Last edited: Apr 9, 2012
18. Apr 9, 2012

### kmarinas86

http://en.wikipedia.org/wiki/File:Fluorescent_minerals_hg.jpg - Collection of various fluorescent minerals under ultraviolet UV-A, UV-B and UV-C light. Chemicals in the rocks absorb the ultraviolet light and emit visible light of various colors, a process called fluorescence.

The wavelength changes in the above picture "scenario".

It seems like energy transfer goes both ways. We have a chain of energy transfers, one after the other. The wavelength cannot be conserved, and it is not realistic to think that it is. Don't you think?

Last edited: Apr 9, 2012
19. Apr 9, 2012

### Staff: Mentor

Sure, but the "above picture 'scenario'" is not relevant to your scenario. The "above picture 'scenario'" is fluorecense. That is energy which is absorbed by some object, A, at one wavelength and emitted by that same object, A, at a different wavelength.

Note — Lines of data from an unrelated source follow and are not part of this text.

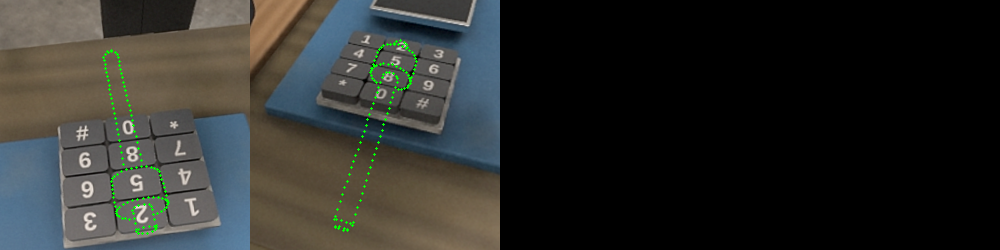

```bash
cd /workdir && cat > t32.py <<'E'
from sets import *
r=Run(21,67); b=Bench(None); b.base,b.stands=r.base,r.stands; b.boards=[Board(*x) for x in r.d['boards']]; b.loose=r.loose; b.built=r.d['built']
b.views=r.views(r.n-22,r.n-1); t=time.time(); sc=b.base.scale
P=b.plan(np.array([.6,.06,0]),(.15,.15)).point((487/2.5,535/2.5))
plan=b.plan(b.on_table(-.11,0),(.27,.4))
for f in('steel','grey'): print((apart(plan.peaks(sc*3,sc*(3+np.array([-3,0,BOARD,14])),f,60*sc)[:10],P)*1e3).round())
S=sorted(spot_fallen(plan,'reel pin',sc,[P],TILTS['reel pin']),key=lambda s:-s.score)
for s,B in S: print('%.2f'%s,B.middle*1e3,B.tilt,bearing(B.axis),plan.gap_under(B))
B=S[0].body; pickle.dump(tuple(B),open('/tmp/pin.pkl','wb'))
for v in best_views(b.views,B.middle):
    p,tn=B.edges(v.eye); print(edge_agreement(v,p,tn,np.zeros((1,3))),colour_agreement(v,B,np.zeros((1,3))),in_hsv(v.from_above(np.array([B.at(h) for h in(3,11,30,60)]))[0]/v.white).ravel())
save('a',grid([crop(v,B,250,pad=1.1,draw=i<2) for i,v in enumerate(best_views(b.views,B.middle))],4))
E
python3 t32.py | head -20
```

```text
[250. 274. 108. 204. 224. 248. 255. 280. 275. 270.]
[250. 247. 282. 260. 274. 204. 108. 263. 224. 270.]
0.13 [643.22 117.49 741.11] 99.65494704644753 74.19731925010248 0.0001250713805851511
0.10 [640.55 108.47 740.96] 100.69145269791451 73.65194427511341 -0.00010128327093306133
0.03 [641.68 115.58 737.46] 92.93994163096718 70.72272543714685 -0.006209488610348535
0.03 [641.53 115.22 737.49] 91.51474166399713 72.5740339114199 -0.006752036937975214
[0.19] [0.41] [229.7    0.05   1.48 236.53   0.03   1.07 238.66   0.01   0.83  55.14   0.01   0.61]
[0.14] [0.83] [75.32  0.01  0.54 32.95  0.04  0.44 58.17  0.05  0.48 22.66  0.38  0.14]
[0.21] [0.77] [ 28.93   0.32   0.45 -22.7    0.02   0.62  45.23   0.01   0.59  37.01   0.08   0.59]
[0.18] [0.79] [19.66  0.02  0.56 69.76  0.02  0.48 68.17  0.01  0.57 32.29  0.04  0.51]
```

In your scenario you are interested in energy which is emitted by A and then absorbed by some other object, B. The wavelength of energy emitted by A is always the same as the wavelength of energy absorbed by B, absent any Doppler or relativistic effects. Do you disagree with that?

Last edited: Apr 9, 2012
20. Apr 9, 2012

### kmarinas86

Do you even know what the scenario is?

It is not "my" scenario. The topic is the system to be described, including all absorption, re-emission etc. not mentioned in the opening post. The OP is what, apparently, you think establishes the full context of the scenario. It does not.